Monday, June 8, 2015

the bright side

Or why I hate positive thinking. I'm in a sort of loop here, I manage to distract myself. Then it slips away and once again I'm trying to find an answer to what to do about my religious problem.

The biggest answer appears to be "think positive." I have heard this sooooo often from those in the name it and claim it line of faith. They say things like "if you aren't positive then God isn't going to bless you", false. It really centers well on what I detest in Christianity: fakes. What do you call someone who even though they feel like shit pretends it's all ok? I call it a fake.

Now I do keep in mind that God does have it figured out. No matter how bad things get from down here, he's got the big picture. I'm aware of that. It just doesn't mean that down here isn't painful. Just because he knows that he's going to use me almost getting heat stroke later for his kingdom doesn't relieve my parched throat. Just as him allowing me to be chained up may someday lead to kingdom glory, it doesn't change the frustration I feel at being chained up.

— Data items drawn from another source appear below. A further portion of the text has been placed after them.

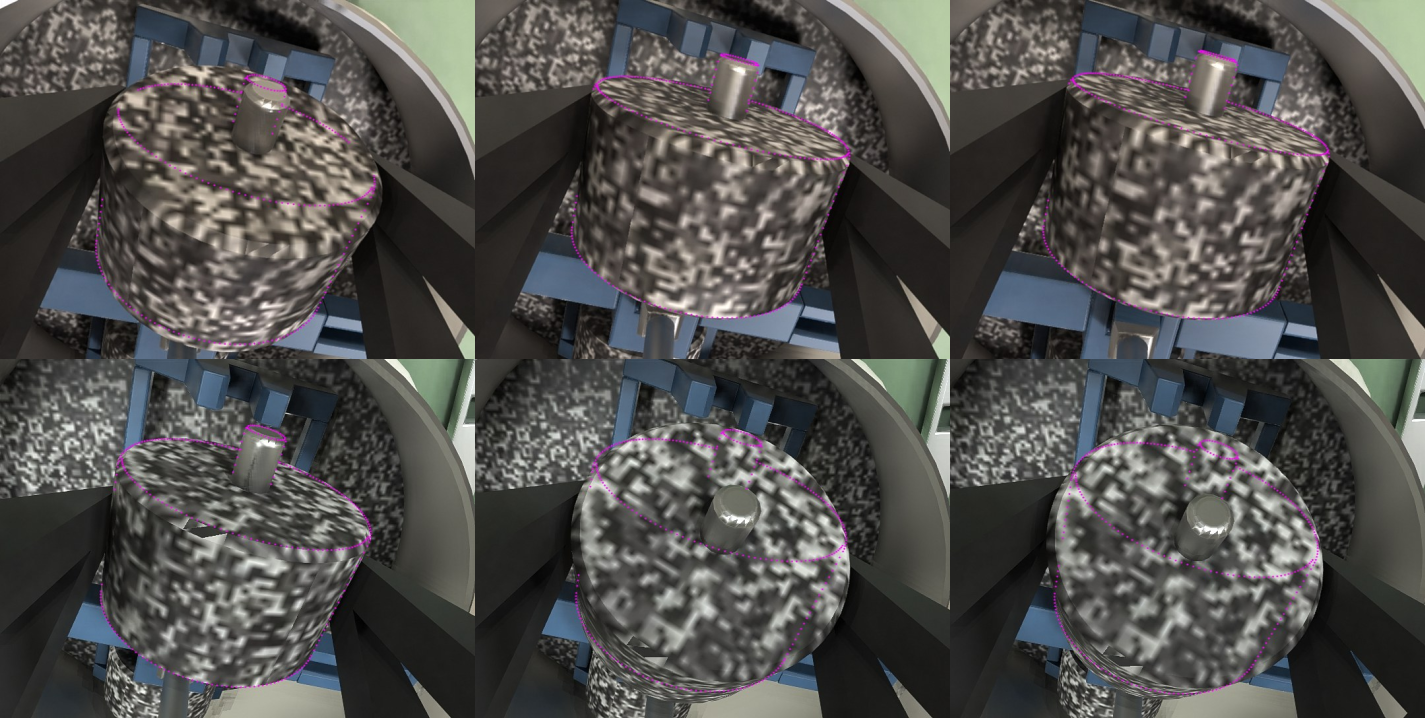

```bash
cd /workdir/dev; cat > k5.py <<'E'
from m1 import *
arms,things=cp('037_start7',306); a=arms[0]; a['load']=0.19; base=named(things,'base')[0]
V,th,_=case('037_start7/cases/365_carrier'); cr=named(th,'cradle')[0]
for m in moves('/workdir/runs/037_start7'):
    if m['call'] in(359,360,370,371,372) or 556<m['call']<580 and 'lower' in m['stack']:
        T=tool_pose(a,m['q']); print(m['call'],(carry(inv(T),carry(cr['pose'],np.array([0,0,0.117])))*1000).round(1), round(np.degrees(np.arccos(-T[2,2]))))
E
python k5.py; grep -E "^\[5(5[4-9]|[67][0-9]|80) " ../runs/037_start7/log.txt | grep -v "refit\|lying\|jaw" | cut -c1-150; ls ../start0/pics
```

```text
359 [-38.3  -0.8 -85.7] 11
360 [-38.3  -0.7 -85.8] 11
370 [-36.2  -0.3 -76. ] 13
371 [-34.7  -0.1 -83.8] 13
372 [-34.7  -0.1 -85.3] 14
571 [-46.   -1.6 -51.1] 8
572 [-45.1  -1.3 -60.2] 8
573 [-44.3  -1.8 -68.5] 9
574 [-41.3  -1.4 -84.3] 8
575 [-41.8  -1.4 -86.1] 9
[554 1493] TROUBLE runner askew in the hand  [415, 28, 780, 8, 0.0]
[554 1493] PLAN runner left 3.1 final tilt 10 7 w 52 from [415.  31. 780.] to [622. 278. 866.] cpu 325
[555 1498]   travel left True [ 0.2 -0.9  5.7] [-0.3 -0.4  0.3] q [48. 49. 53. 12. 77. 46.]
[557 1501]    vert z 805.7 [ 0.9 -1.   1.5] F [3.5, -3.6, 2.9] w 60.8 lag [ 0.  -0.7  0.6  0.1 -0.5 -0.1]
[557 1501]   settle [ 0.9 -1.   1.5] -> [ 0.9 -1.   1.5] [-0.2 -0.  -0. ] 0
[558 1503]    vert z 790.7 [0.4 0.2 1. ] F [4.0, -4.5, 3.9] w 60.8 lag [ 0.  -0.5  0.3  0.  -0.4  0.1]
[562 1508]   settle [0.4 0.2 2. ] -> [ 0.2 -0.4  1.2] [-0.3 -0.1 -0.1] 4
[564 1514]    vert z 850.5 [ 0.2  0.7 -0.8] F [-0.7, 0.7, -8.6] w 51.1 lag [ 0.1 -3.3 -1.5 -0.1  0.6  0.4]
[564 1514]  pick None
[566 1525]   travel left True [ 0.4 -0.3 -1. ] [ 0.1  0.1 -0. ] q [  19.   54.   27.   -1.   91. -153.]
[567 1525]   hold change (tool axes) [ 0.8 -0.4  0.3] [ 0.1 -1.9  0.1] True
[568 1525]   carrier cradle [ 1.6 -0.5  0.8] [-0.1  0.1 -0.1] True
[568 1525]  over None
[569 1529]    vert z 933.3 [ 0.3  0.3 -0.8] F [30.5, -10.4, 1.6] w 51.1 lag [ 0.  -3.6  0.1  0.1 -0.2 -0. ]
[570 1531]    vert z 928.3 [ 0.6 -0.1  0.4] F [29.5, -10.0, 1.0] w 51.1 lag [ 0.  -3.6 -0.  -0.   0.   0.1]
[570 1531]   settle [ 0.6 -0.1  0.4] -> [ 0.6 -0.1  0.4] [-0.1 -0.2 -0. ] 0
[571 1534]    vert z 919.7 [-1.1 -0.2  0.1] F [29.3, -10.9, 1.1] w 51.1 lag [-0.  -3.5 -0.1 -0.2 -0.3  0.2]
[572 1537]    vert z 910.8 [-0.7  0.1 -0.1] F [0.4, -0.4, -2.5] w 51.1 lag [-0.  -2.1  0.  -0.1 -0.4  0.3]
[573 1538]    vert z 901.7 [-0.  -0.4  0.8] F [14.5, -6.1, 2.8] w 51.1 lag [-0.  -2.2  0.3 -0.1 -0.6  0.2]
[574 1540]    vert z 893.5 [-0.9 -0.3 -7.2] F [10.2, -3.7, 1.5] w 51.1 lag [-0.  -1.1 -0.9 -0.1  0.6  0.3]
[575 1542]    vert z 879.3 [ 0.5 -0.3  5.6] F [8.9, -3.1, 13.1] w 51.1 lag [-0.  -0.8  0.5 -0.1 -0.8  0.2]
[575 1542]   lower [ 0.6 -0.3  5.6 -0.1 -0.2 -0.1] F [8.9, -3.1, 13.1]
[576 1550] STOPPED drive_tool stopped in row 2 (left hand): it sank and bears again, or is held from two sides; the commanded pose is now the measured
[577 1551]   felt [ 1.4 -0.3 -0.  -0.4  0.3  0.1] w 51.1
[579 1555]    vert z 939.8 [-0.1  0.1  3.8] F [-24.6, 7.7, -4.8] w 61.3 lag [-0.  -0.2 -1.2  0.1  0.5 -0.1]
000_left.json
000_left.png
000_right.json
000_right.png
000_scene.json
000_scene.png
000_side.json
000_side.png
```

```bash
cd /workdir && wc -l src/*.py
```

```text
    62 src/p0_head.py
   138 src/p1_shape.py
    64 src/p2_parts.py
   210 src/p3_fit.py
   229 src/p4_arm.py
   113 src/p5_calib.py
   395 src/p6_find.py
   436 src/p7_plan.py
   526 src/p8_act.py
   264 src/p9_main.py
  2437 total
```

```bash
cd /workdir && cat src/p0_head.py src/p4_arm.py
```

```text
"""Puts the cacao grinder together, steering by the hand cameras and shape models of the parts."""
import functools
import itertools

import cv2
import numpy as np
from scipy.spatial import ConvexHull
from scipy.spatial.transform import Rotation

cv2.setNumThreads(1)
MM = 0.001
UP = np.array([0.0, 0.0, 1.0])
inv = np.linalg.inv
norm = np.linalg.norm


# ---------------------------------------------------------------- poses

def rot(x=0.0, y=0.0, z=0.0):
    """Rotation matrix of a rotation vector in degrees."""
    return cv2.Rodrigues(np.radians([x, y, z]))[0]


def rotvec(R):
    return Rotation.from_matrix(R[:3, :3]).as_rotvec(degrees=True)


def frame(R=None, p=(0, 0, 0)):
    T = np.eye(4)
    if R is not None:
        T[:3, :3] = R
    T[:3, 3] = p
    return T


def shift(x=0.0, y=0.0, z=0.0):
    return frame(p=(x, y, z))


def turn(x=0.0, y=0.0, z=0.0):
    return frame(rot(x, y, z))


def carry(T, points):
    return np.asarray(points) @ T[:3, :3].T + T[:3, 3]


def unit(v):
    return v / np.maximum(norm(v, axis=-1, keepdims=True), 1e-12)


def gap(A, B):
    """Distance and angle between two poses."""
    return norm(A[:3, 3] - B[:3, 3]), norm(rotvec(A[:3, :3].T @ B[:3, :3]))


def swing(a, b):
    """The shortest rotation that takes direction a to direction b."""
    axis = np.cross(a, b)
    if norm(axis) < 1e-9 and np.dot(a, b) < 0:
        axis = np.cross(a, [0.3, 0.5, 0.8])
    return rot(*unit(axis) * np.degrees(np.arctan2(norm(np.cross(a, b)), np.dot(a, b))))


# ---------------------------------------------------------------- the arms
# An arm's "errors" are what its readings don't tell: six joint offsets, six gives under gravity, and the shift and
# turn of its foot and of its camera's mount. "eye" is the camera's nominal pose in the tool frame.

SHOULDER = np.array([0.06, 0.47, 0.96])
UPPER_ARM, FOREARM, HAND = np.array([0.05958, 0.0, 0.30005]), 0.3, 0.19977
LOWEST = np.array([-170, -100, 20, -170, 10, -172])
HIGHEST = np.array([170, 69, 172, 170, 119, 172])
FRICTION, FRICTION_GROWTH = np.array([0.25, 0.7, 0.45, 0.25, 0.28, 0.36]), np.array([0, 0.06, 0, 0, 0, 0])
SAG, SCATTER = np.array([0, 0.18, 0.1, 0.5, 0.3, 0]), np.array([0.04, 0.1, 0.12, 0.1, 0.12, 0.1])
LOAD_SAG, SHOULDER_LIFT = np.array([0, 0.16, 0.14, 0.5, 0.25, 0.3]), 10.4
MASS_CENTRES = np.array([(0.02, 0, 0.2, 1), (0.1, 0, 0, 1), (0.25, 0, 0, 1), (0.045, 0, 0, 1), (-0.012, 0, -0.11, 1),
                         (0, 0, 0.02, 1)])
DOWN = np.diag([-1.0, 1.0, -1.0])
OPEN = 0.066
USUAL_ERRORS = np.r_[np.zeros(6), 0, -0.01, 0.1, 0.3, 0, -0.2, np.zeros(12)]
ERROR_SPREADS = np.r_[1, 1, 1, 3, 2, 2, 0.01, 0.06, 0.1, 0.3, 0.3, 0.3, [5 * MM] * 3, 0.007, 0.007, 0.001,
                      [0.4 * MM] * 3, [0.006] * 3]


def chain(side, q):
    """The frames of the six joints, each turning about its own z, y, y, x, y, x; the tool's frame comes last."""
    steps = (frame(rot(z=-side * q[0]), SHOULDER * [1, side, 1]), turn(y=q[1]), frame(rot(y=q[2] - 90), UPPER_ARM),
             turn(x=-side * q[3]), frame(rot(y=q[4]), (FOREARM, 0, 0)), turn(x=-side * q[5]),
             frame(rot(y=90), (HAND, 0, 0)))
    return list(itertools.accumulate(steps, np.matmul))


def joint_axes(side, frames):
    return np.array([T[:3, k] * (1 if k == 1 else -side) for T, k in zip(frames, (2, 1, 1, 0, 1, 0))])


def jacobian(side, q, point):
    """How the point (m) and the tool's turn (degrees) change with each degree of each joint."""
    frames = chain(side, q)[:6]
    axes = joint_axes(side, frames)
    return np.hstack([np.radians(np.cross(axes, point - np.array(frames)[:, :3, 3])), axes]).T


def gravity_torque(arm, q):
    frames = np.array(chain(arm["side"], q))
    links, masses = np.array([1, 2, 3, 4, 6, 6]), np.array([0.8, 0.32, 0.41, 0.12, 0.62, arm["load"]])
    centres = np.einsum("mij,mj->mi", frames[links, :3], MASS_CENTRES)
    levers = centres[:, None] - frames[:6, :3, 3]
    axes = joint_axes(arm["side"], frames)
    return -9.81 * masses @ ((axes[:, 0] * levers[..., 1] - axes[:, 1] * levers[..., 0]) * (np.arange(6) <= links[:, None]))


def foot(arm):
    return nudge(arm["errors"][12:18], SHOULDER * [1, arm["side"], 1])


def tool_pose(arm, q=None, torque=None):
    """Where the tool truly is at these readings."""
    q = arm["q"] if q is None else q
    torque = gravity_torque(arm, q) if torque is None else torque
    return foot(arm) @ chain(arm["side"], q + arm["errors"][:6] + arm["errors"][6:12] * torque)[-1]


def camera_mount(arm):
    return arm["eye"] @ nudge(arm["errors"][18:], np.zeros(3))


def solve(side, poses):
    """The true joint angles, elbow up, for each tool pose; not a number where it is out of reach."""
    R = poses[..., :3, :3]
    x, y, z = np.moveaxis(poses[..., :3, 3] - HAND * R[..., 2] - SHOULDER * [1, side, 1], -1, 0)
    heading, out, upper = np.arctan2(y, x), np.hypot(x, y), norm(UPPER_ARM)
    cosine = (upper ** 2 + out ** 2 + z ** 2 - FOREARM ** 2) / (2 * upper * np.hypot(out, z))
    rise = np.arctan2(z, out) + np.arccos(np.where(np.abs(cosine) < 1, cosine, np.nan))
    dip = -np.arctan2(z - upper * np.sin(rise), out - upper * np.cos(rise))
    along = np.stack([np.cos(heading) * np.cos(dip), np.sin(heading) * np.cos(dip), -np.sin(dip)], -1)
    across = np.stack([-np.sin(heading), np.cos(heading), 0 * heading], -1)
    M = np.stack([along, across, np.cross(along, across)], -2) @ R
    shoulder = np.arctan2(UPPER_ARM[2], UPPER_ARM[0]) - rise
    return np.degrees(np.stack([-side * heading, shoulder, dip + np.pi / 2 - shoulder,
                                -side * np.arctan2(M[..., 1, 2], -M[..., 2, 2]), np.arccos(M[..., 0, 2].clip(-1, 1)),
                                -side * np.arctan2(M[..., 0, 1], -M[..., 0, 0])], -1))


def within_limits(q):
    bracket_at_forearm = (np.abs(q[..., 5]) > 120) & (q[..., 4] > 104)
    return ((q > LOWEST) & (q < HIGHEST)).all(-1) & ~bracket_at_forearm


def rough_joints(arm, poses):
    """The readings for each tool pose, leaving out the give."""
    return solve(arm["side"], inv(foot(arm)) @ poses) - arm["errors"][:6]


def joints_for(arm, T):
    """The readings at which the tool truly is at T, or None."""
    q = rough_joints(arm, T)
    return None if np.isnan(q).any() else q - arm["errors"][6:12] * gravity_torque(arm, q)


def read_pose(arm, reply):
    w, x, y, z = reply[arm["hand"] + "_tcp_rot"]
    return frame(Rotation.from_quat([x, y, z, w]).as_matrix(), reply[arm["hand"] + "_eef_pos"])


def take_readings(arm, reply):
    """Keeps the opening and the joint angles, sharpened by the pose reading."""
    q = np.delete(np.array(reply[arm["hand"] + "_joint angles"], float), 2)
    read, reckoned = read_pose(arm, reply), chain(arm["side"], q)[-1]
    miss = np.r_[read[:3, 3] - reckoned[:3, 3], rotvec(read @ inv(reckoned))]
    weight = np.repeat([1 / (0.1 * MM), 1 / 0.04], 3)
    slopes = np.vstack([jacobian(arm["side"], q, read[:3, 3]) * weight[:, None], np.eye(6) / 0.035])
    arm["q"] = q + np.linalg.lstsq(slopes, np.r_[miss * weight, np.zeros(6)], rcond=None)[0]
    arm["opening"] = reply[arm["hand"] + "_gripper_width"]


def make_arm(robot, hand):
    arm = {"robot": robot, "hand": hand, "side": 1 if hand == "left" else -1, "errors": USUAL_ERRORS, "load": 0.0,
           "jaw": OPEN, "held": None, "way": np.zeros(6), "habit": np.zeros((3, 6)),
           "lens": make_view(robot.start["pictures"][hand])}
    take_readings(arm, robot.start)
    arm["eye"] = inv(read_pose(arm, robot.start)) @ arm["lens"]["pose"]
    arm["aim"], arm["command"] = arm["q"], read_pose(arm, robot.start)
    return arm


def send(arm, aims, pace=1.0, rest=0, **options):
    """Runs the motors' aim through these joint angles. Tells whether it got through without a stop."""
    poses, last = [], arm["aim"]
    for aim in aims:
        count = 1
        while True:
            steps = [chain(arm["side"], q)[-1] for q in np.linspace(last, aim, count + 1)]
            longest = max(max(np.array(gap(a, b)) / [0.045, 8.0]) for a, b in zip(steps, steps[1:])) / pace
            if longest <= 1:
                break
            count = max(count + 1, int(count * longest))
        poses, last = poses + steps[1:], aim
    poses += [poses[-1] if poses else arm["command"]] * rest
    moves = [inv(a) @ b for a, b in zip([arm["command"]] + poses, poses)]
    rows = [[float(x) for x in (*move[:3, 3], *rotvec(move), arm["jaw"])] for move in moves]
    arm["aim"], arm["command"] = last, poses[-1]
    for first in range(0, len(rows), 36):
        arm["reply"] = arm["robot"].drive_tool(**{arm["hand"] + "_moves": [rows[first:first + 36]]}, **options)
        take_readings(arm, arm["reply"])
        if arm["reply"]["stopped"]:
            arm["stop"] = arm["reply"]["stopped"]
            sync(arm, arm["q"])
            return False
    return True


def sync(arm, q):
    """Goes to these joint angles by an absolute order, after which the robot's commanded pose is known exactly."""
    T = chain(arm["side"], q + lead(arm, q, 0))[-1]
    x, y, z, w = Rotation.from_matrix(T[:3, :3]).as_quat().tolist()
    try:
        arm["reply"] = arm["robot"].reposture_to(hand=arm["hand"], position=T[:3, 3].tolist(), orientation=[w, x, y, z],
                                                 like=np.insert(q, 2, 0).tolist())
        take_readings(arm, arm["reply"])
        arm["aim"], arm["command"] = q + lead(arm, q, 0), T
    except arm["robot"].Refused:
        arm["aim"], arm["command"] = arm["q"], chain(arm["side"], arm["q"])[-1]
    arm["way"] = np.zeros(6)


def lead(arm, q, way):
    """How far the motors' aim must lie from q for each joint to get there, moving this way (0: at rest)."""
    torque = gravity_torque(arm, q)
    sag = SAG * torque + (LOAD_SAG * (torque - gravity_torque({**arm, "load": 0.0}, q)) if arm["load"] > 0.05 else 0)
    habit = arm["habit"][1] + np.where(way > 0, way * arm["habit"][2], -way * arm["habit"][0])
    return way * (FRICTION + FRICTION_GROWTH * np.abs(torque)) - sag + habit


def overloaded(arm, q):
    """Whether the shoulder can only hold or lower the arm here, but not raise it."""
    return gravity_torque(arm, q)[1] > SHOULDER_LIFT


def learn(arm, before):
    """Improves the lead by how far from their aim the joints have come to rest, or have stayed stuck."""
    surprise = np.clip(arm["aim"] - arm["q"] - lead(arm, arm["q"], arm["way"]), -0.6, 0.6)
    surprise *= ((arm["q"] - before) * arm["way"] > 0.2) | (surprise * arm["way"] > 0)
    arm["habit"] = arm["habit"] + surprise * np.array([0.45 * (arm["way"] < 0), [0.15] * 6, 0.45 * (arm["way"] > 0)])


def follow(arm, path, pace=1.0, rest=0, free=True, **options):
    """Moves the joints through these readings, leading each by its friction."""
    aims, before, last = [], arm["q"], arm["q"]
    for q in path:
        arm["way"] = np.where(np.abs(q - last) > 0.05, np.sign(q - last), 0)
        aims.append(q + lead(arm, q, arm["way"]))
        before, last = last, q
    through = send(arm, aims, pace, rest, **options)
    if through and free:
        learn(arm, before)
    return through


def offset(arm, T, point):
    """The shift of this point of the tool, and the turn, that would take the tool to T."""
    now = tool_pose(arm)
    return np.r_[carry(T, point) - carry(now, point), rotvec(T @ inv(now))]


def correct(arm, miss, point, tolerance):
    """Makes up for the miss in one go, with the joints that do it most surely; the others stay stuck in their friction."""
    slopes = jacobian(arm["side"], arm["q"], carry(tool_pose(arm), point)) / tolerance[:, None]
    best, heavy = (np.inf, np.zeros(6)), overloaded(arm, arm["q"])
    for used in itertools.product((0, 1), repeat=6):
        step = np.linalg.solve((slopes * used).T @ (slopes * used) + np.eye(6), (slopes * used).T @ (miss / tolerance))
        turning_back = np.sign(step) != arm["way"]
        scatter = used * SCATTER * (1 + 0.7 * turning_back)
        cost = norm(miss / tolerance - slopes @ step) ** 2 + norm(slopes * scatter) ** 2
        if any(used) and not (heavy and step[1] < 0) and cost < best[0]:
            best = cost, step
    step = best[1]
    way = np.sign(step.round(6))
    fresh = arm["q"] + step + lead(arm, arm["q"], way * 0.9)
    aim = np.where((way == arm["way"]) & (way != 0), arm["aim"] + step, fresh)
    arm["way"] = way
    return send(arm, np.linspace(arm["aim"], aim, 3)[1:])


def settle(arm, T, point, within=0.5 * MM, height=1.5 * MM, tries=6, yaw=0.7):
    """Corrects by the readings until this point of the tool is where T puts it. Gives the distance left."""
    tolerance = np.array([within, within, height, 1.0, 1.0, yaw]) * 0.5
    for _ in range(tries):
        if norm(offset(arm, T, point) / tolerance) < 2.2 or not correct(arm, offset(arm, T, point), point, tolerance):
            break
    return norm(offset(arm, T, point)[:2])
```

I really don't know what I am supposed to try at this point of waiting on him. I've tried being positive and enthusiastic. I've tried being unhappy. I've tried begging. I've tried asking others to pray. I've tried reading scripture. I realize at this point it sounds like I'm listing the things that don't work. This is important: Nothing I do can MAKE him move. He will move when it is his time to move, no sooner and no later.

I'm just.... antsy. I try to play games.... no pleasure. I can't smoke... I try to daydream... NOTHIN! Reading, music, even prayer all turns up an empty feeling that swallows my soul.

I don't know. The deep passionately clingy part of my soul says :"maybe that means it's time for him to move." Maybe! If so it would be the greatest relief I could imagine.

It's like an itch I can't scratch, and I know that chances are he can. *sigh* So maybe now is the time. I know this; waiting without a good preoccupation is even more agony. I thought at least I could throw myself into work and hobbies.... but no. It isn't so. Nothing satisfies. I just want to go home, where my heart longs to be.